My sister is here. Today, after having gone through the whole Pentateuch with me - oouch - which, unlike me, she knows by heart - I tried to get a word in. I said to her in all earnest, in response to her worry that I don't keep my Bible up: "err, yes, yesterday it was the book of Esther I had a look at." "Good," she said. To escape being further interrogated on what verse I remembered - and it was lucky that it just happened that I could deliver one - I told her that I was sent a CD with some Danish klezmer music to review. "Excellent," she then said, and urged me: "let's slip into the large skirts and dance some." So we did. And we had fun. While I'm no dancer - I can never remember the steps - she is a master. How wonderful to be reminded that counting can be used for something other than how many years one plans on being on this planet, and how many things one wants to do in the meanwhile...






Tuesday, January 6, 2009

INVOCATION


























For Quintus Horatius Flaccus

Randolph: “The whole of you, the depth of you, called to me.”
Christabel: “You take me out of myself and give me back — diminished — I am wet eyes — and touched hands — and lips am I too — a very present-famished-fragment of a woman."

I: “If it happens it happens, and if it doesn’t it doesn’t.”
You: “It has to happen.”
I: “And then, you say it will die forever?”
You: “Yes”
I: “Really?”
You: “…”
I: “The eyes, then, can I touch them?”
You: “Yes”
I: “Now?”
You: “Yes”
I: “Then, it happened?”
You: “Yes”
I: “Veni vidi vinci.”
You: “Vocatus atque non vocatus Deus aderit.”
I: “...”

Cecilia Bartoli: “Quella fiamma che m’accende.”

Thursday, January 1, 2009

2009

























People have been asking me what I was going to do for New Year’s Eve. Nothing. Absolutely nothing. For those in need of private info and insight into my life, here’s a bit of extreme information. I do nothing. I abhor the very idea of being with others. Always have. I spent my afternoon painting – a photograph with books in it inspired me – and when I finished, I put the canvas out to dry on top of my mirror. The painting came out just right. The picture here doesn’t do it justice. Nor does it do justice to myself – I say this after two glasses of champagne. In spite of wearing nothing other than the silk - no make up, and no jewelries - I thought that I looked pretty stunning. Such knowledge doesn’t require others’ recognition. After the fireworks show outside my new apartment, which was also stunning from both balconies, I went on to reading a book that my best friend and another good one have contributed to. Franca Belarsi gives a stunning reading of Michael McClure’s poem Fuck Ode. So, as I like to fuck traditions myself, here are a couple of lines that should get you all started on your new projects, whatever they may be.

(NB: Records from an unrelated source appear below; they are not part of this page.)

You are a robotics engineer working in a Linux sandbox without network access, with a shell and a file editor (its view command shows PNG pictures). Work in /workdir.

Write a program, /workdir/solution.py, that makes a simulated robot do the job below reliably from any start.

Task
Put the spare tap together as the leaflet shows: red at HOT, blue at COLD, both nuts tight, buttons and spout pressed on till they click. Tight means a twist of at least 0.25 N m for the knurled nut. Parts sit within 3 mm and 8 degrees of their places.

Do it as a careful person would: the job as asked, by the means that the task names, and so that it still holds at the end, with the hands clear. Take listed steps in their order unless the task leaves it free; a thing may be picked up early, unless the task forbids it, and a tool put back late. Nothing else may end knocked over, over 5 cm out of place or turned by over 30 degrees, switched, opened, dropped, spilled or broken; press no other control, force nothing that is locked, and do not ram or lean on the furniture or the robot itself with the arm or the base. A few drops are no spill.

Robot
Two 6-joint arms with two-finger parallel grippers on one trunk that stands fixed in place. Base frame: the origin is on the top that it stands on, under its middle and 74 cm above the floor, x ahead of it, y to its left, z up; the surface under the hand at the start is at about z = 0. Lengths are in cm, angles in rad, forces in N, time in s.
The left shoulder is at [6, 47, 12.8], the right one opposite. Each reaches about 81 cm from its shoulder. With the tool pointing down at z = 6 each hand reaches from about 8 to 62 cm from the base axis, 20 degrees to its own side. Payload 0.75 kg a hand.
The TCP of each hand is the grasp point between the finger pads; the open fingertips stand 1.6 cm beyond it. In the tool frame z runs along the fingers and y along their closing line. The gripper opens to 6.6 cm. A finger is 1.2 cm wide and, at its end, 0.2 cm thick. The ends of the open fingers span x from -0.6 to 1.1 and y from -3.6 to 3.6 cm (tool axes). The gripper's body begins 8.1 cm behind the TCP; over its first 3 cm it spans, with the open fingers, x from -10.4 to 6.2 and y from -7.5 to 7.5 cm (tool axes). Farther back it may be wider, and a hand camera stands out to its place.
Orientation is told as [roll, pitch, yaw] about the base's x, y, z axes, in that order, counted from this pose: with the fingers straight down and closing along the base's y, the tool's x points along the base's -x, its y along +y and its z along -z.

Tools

You have my good wishes for everything in the new year. Make sure to read some good poems now and then. That’s all I have to say.

FUCKING ON THE CLIFFS ON THE BANKS IN THE BLACK RIVER
in with the fields without proportions, the black clover
grown meadows. THERE IS NO SIZE! Undreaming and vast as a dream. This love is INVENTED. The huge COCK.
Slipping in the soft dream. No dream. In the cunt,
THERE! In the mouth. The slipping of figures upon the other. The rocking, the hugging swaying, HOLDING.

(The emphasis belongs to McClure. I’m not that drunk. Hell, when I come to think of it, I’ve never been drunk in my life. Drunk with emotion and feeling perhaps. But then, as the best of them say: "emotion and feeling behold the highest thought, the very highest thought (Robin Blaser in his talk about the inseparability of poetry and philosophy)).